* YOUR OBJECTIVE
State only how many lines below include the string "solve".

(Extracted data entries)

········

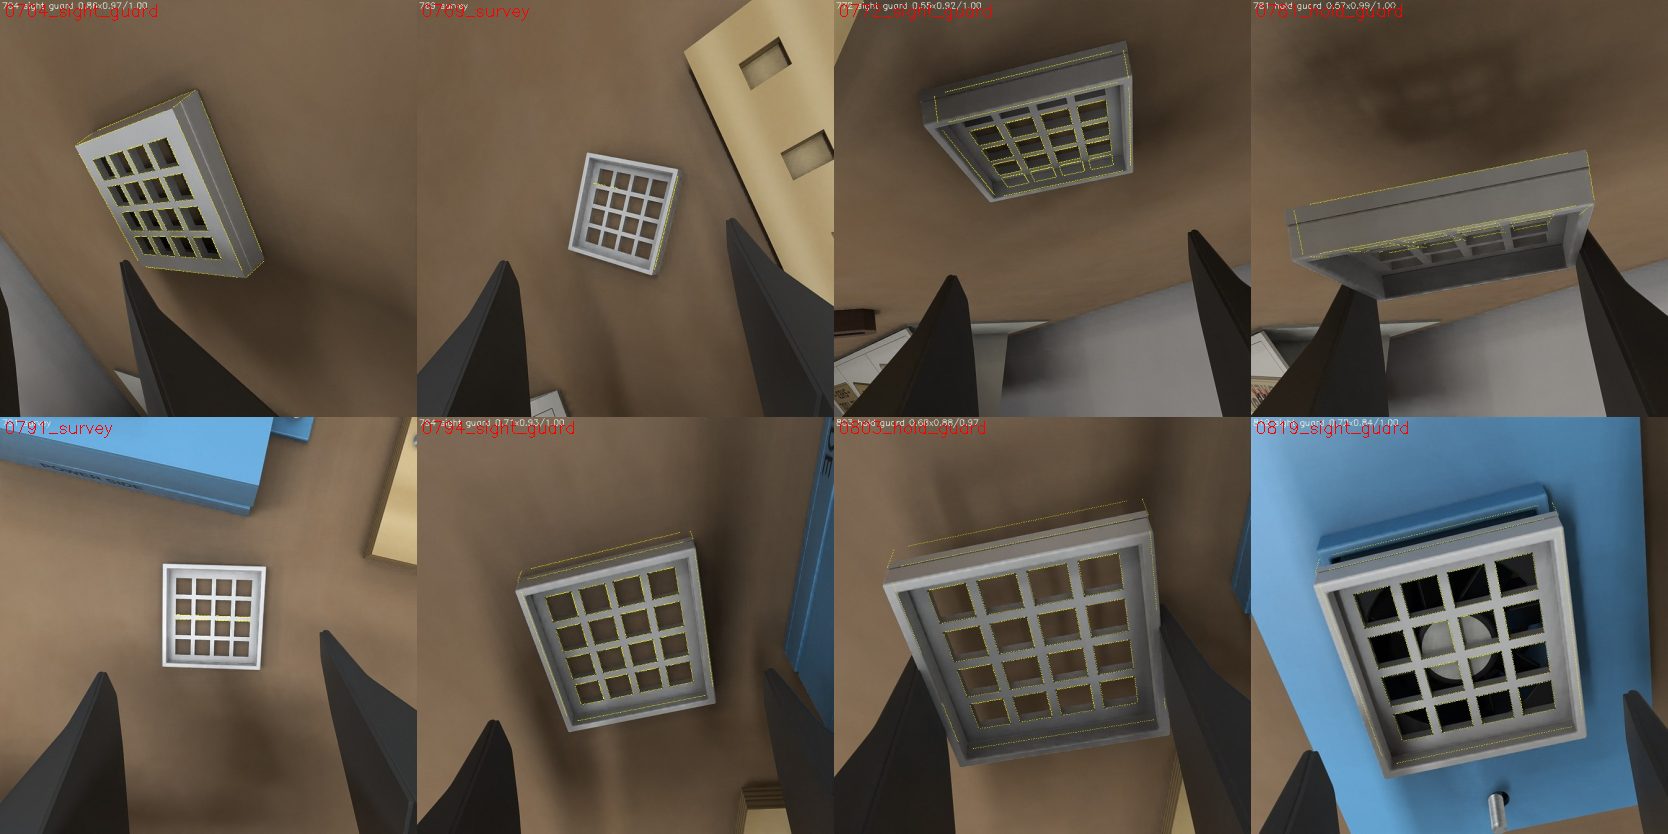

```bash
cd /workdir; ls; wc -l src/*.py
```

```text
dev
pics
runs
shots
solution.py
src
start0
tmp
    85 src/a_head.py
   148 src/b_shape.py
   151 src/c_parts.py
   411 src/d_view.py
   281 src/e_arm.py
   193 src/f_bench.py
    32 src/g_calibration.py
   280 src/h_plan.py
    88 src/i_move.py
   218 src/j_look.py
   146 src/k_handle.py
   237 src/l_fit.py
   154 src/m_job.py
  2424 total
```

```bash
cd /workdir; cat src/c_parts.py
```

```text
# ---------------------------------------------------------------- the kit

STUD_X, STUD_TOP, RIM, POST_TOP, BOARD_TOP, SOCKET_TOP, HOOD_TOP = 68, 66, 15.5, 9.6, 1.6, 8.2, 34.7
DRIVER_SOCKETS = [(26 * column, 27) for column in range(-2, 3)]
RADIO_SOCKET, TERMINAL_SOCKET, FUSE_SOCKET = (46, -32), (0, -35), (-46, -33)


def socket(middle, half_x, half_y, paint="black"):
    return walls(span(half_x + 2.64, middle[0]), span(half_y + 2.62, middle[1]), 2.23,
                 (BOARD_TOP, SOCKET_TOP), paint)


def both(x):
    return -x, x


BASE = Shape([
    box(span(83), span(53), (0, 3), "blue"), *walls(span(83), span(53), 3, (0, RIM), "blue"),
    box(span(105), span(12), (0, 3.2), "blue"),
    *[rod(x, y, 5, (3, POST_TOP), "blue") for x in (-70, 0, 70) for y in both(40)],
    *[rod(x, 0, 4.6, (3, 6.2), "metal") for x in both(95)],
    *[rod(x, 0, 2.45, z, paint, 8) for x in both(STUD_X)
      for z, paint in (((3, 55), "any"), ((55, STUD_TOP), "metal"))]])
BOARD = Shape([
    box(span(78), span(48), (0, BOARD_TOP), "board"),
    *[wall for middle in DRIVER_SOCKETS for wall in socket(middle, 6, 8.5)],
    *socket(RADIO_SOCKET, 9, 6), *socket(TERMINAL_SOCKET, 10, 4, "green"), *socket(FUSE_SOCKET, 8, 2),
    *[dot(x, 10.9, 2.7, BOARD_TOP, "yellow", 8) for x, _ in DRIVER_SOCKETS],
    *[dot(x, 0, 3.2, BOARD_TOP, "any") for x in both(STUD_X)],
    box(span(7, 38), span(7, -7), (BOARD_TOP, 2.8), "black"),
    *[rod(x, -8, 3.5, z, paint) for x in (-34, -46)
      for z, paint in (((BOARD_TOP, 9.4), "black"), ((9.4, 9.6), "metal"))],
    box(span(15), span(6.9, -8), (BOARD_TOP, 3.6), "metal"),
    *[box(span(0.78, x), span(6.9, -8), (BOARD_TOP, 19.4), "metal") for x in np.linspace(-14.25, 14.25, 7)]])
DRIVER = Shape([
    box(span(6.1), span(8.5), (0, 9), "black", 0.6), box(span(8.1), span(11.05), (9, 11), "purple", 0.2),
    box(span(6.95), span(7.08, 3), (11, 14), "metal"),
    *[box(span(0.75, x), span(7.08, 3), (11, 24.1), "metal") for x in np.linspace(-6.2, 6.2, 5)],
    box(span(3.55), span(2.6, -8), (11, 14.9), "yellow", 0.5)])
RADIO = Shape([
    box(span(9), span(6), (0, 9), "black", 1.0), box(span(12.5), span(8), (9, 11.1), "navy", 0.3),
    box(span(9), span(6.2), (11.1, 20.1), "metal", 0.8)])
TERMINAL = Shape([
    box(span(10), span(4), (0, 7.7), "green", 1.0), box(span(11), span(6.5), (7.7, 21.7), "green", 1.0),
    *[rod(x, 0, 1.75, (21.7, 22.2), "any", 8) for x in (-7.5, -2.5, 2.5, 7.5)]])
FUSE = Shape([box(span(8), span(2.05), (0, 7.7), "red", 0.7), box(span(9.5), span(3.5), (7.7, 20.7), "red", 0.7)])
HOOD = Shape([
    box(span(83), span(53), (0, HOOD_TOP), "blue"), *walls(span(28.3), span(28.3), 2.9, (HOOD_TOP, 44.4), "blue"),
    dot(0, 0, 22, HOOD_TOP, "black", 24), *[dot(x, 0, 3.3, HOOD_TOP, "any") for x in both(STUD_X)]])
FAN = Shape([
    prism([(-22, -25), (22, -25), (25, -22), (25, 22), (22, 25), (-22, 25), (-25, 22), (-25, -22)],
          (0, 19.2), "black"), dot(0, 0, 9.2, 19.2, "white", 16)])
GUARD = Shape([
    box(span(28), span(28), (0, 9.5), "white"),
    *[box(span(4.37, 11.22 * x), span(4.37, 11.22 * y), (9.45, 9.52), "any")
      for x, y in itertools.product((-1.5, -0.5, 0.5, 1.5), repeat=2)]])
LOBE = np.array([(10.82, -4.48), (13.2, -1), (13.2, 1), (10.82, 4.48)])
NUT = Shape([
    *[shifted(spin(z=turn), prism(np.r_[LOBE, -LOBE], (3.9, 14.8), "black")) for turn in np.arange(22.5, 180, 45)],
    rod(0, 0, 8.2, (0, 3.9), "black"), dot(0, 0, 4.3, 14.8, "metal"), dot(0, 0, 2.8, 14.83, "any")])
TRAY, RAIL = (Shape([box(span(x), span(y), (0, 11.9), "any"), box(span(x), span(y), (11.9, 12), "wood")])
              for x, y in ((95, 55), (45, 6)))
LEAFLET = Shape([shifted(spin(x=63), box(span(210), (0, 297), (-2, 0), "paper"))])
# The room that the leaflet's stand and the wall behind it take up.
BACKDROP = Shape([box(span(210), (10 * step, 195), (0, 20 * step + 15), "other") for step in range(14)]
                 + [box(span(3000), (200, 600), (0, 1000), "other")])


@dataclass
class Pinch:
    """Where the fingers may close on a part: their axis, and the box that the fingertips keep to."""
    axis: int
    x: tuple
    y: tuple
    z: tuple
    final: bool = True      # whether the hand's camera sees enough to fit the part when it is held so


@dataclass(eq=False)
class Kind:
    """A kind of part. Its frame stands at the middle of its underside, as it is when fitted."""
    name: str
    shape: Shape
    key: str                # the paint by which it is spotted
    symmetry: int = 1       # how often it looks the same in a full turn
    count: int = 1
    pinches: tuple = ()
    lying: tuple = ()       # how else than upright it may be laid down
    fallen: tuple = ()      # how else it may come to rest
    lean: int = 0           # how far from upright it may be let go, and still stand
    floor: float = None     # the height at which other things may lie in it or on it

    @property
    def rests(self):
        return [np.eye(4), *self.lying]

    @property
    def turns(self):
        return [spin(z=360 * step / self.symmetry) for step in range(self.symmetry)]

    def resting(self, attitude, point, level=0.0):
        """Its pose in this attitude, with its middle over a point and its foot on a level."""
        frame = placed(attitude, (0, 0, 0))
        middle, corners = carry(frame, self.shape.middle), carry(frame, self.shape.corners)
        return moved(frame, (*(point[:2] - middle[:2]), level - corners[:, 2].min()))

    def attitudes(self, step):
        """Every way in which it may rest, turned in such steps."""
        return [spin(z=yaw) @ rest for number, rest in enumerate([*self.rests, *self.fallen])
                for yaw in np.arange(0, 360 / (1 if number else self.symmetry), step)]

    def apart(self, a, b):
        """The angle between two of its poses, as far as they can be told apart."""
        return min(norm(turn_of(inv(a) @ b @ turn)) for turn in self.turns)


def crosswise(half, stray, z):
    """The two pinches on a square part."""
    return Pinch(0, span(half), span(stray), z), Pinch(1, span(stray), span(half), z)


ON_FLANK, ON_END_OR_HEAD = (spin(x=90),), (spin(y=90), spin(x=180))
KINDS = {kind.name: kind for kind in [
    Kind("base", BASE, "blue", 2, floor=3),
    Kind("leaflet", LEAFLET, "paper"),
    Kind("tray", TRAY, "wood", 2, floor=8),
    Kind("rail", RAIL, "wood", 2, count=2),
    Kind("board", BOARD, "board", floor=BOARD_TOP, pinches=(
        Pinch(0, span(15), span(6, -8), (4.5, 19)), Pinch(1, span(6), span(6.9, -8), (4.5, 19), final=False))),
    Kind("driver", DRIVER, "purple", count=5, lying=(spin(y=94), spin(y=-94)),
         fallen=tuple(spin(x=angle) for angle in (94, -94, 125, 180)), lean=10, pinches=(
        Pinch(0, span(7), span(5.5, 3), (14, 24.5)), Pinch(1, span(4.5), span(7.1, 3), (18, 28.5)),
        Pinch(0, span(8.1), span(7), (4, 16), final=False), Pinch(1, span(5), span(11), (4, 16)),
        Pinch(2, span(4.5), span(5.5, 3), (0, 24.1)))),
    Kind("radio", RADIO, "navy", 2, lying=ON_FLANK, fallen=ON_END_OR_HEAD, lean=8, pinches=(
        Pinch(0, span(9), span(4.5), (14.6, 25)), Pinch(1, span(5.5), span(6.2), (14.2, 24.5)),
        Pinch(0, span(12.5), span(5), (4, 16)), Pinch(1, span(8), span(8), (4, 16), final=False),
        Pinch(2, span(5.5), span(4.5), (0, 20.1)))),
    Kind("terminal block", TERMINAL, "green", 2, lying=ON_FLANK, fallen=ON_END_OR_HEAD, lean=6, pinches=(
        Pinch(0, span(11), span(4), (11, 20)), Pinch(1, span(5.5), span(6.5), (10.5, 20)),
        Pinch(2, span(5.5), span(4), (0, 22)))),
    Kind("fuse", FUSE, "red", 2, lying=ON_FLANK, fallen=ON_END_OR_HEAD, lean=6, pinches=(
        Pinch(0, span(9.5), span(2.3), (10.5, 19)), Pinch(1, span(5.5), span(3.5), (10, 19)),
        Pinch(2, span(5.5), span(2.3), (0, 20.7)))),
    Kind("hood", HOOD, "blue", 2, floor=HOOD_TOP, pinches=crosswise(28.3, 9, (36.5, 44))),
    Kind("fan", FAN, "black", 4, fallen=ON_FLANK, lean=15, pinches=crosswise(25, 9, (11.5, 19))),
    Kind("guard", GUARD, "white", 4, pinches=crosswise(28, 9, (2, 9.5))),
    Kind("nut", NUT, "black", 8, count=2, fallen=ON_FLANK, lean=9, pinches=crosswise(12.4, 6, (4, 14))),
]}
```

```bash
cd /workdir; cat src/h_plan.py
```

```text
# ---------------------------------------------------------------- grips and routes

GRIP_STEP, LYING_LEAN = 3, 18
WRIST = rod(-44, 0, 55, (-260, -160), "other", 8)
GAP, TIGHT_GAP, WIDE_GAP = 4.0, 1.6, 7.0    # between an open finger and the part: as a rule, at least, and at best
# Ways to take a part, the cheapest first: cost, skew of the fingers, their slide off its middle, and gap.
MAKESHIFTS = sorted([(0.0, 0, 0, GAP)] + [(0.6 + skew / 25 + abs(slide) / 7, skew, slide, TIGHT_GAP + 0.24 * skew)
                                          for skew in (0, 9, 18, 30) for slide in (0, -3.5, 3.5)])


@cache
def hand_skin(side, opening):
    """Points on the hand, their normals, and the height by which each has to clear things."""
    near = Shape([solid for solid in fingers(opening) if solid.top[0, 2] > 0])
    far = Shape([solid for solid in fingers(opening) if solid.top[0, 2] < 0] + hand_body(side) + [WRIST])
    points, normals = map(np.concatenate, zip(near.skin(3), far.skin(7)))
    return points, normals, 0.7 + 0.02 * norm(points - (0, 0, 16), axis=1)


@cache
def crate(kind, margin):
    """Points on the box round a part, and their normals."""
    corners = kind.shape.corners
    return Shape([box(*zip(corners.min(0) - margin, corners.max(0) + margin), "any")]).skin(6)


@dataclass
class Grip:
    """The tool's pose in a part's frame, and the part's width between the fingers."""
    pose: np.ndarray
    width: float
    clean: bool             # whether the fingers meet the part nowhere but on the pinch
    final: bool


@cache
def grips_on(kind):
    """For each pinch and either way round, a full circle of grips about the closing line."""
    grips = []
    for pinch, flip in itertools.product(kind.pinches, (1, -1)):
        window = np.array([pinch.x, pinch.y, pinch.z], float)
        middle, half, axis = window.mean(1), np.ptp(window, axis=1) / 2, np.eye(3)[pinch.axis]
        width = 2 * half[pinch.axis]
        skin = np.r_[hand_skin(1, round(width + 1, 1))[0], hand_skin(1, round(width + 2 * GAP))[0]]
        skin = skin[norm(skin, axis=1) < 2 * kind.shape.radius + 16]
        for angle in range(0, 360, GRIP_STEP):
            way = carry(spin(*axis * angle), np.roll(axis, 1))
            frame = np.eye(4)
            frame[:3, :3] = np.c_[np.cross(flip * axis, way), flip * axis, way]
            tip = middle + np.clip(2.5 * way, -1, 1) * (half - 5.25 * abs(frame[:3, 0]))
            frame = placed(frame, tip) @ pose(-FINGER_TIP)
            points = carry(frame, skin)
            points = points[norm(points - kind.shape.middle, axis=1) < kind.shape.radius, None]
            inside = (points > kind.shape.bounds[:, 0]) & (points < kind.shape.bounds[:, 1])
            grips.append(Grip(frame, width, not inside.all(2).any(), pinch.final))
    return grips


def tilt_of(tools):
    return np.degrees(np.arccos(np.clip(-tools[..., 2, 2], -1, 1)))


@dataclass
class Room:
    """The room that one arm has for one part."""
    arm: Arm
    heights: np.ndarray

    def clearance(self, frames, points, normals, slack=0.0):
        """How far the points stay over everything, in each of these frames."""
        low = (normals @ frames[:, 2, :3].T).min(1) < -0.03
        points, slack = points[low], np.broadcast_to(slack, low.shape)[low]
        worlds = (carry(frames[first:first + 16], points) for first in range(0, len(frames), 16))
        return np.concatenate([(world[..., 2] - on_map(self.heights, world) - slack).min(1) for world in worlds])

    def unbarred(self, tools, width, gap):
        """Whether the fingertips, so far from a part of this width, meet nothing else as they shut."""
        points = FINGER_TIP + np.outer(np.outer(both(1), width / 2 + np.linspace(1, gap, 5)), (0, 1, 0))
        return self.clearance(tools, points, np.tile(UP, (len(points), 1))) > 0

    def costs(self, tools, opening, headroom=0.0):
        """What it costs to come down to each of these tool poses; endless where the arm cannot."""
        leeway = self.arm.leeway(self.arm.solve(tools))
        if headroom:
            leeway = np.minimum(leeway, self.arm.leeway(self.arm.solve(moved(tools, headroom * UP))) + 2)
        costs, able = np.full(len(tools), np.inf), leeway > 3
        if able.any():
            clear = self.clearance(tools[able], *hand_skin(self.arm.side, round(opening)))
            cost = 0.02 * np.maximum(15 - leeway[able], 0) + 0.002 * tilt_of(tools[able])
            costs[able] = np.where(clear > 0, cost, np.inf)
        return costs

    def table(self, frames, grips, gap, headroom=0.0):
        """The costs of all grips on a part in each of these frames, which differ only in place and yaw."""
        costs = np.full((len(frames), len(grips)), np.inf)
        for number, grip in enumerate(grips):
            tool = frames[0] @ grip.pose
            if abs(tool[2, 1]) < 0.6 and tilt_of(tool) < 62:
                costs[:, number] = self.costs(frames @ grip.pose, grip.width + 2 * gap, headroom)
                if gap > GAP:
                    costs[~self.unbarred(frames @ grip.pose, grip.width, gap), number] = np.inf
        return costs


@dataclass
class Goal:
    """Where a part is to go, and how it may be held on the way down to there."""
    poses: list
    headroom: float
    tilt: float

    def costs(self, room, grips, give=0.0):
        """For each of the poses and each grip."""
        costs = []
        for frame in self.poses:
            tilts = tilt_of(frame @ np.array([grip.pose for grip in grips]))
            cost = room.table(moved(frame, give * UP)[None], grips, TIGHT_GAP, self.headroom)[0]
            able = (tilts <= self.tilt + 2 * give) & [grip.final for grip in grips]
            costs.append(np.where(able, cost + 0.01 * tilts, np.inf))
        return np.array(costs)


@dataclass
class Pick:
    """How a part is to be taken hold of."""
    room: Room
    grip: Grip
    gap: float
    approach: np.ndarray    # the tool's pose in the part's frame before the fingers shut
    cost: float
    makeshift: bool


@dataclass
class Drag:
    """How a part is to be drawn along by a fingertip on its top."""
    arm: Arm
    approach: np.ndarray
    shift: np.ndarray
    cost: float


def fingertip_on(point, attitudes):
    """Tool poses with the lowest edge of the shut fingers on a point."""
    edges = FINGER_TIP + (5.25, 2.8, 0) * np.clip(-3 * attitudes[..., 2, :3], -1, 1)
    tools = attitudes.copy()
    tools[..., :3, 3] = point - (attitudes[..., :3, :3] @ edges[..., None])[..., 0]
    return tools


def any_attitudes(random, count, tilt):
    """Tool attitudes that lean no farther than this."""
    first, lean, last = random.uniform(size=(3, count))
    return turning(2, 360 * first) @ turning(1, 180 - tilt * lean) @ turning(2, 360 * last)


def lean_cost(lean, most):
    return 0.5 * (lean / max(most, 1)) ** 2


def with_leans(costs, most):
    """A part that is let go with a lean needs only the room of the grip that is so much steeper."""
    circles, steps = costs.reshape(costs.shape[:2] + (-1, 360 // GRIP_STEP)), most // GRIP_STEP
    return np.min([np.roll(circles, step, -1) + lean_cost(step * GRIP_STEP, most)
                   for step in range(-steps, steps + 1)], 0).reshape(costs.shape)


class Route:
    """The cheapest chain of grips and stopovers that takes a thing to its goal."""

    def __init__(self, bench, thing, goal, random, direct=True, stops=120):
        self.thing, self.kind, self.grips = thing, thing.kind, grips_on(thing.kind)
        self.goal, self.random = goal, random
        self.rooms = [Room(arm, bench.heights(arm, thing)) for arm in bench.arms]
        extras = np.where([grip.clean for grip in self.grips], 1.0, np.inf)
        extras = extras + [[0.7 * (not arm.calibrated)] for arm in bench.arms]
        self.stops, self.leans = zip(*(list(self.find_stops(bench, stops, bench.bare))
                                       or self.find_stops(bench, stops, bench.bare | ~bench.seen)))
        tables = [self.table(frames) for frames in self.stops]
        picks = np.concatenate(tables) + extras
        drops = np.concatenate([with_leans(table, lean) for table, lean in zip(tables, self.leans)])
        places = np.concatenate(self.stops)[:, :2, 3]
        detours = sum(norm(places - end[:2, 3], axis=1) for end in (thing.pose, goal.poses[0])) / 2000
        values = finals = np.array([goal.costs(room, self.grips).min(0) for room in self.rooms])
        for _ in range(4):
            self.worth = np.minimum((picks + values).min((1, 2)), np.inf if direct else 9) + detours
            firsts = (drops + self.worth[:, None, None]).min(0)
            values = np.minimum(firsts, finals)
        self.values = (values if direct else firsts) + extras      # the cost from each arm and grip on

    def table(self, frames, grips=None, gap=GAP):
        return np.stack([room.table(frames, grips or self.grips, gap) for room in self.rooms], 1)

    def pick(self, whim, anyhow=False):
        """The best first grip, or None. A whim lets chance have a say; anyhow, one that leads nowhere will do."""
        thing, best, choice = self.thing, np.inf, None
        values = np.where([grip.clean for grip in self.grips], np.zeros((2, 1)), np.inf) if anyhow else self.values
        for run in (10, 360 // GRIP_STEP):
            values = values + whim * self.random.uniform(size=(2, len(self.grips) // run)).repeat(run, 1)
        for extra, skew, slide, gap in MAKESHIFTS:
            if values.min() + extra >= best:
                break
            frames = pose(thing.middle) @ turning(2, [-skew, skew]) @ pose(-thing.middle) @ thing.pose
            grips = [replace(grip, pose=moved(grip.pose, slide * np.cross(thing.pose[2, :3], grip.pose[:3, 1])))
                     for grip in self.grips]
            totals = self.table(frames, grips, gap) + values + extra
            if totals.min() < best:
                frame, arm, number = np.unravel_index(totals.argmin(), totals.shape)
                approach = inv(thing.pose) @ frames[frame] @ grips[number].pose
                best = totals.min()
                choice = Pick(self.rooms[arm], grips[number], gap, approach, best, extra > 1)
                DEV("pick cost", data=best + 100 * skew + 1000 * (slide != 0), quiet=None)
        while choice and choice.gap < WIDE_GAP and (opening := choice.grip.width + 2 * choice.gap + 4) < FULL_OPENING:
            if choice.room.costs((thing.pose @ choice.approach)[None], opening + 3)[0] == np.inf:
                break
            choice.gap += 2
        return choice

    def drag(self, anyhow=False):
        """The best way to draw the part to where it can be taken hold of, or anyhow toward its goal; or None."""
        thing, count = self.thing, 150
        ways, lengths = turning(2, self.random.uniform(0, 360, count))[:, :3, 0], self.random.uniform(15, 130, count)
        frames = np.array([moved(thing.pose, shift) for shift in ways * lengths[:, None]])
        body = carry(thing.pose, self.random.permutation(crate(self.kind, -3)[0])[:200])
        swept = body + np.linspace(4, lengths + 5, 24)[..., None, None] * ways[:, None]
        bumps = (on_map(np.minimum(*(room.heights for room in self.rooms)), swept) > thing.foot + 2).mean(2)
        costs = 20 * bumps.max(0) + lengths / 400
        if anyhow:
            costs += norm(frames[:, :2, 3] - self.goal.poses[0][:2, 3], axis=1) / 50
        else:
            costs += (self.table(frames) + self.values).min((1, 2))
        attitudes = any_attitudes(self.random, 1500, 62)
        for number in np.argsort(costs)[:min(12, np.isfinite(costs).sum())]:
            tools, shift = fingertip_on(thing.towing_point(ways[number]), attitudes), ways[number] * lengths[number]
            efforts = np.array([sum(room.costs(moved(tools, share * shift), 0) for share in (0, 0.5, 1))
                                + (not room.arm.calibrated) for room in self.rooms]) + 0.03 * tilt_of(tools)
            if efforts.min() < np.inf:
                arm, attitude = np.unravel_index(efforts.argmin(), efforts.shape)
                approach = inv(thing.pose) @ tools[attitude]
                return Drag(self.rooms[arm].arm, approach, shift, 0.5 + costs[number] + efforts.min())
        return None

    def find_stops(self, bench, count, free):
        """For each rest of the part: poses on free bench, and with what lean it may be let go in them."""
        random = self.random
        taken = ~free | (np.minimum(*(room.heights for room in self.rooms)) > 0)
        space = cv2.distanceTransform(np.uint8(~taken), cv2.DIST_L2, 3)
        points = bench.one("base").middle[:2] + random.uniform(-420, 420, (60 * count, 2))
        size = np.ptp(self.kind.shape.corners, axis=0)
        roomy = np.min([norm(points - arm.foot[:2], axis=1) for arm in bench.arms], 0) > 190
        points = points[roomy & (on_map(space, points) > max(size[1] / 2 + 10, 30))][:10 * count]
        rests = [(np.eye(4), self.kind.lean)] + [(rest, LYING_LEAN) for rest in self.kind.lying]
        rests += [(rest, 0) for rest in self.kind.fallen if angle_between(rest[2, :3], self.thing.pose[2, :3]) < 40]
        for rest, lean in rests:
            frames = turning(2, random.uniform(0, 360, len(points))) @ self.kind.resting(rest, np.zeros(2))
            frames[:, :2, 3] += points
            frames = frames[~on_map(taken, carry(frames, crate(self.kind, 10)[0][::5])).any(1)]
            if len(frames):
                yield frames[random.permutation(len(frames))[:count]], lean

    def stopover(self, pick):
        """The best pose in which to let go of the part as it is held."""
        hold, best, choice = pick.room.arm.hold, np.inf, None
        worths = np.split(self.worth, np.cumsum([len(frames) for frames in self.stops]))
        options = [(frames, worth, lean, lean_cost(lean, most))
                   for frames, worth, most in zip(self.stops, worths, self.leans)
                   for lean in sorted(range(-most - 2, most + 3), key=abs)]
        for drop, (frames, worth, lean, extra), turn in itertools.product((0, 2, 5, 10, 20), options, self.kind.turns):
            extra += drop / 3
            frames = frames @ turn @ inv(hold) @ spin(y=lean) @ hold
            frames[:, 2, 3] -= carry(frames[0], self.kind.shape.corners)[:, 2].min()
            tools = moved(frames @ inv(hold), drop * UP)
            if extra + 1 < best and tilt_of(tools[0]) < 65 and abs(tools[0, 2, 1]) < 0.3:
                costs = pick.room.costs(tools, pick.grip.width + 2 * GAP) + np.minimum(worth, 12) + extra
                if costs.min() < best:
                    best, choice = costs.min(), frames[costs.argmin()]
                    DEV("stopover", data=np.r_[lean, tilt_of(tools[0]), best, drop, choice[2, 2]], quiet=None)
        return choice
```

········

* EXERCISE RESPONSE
2